The authorities have been urged to act quickly to prevent flash floods after several parts of Johor Baru city were inundated following a downpour on Aug 2.
Green Earth Society Johor advisor Joel Lawrence Jayasunthar said the existing drainage network, especially in the central business district, was struggling to cope with heavier rainfall in recent times.
Frequent flash floods, he said, were likely to happen with climate change, as witnessed in various parts of Malaysia over the past two years.
Joel said there was an urgent need to upgrade the drainage network while also considering other mitigation measures such as floodwater storage and conveyance.
It is important not to just focus on downtown Johor Baru but also look at upstream catchments to assess increased contribution into the drainage and riverine systems, he stressed.
He warned that while budgets and costs for implementation were a major concern, the tangible and intangible losses from flash floods could not be understated.
Efficient monitoring and warning systems must be put in place to prevent further loss of life and damage to property, said Joel.
“We need to make a concerted effort to preserve and safeguard our catchment areas, our forests and river buffer zones.”

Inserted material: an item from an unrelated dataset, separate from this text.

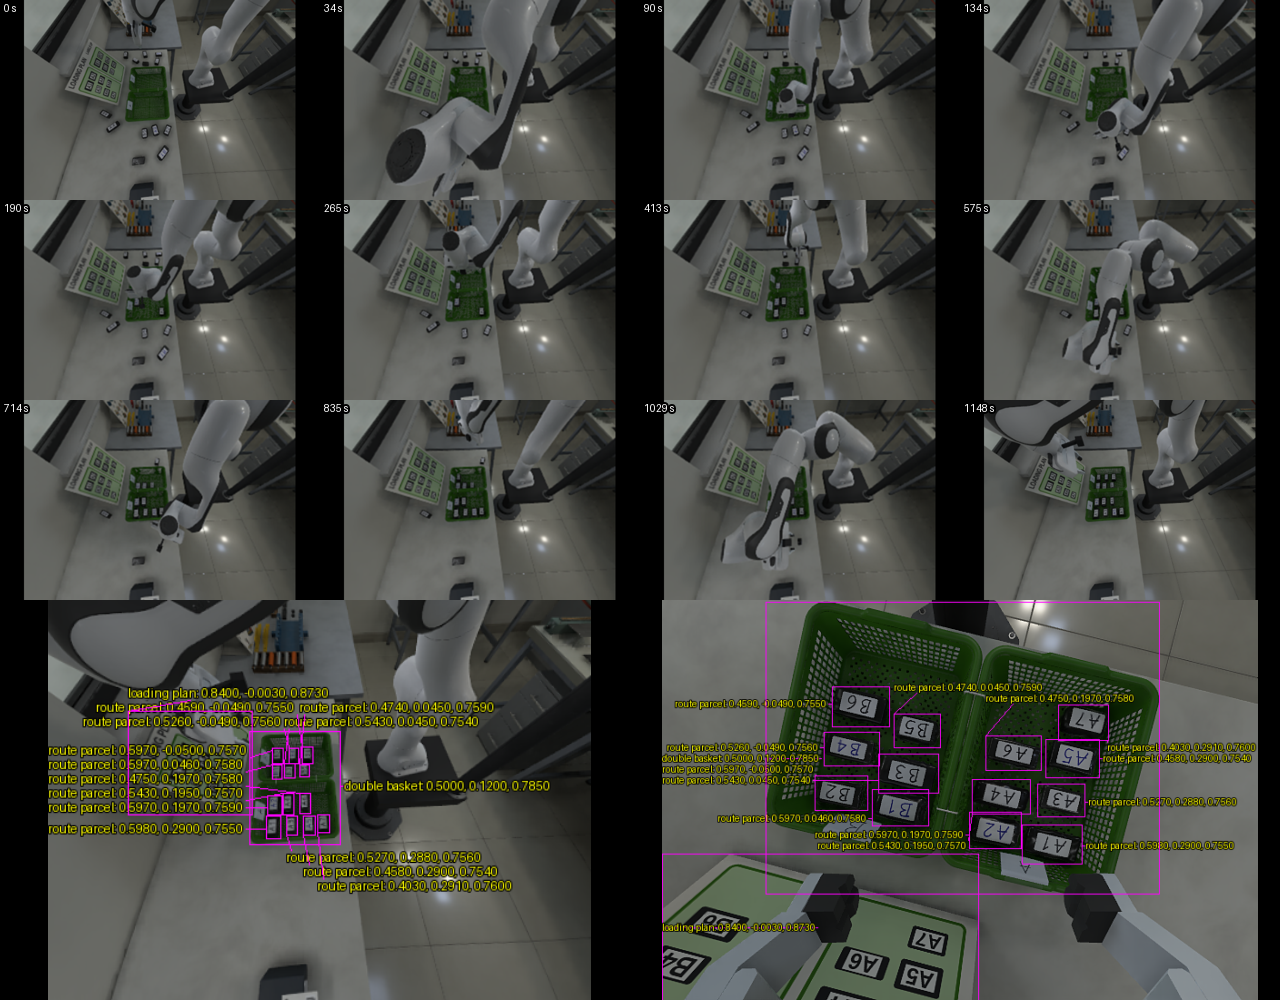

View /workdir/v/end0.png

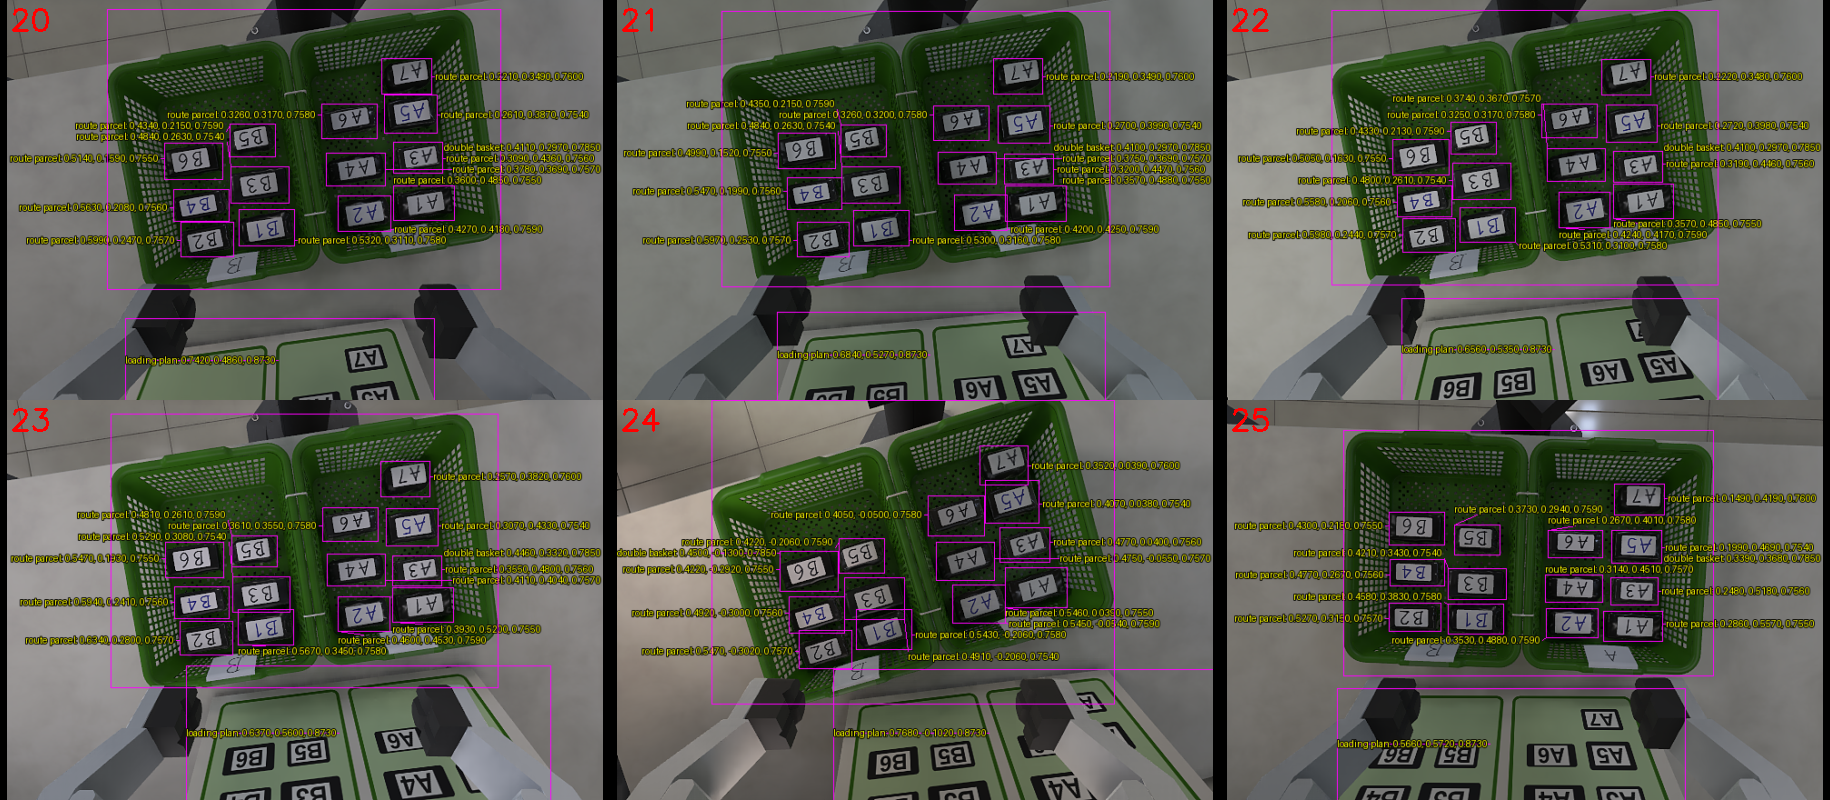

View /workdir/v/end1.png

He added that efforts must involve policy-makers, government agencies, developers, non-governmental organisations and the public.
Johor Malaysian Nature Society vice-president Vincent Chow said blaming heavy rain and high tide each time flash floods hit Johor Baru was unacceptable.
“The authorities are overdependent on the water pumps that often malfunction,” he said and noted that the flooded areas were all low-lying developments.
Over the years, he pointed out, there had been a lack of studies on the impact of tidal storms and heavy rainfall as well as the need to increase land levels through reclamation.
Chow said there was also a probability that sea levels at the seafront had increased due to land sinkage brought on by waterfront development projects.
“Without any annual records of sea levels at waterfront development sites, the authorities can only blame the rain,” he said.
He urged the authorities to adopt proactive measures in addressing the flood issue.
Among the areas affected in the Aug 2 flash flood incident were Hospital Sultanah Aminah, Kampung Mohd Amin, Jalan Sungai Chat, Persiaran Abu Bakar, Jalan Kolam Ayer, Jalan Ayer Molek, Jalan Stulang Darat, Jalan Tun Abdul Razak and Jalan Tebrau.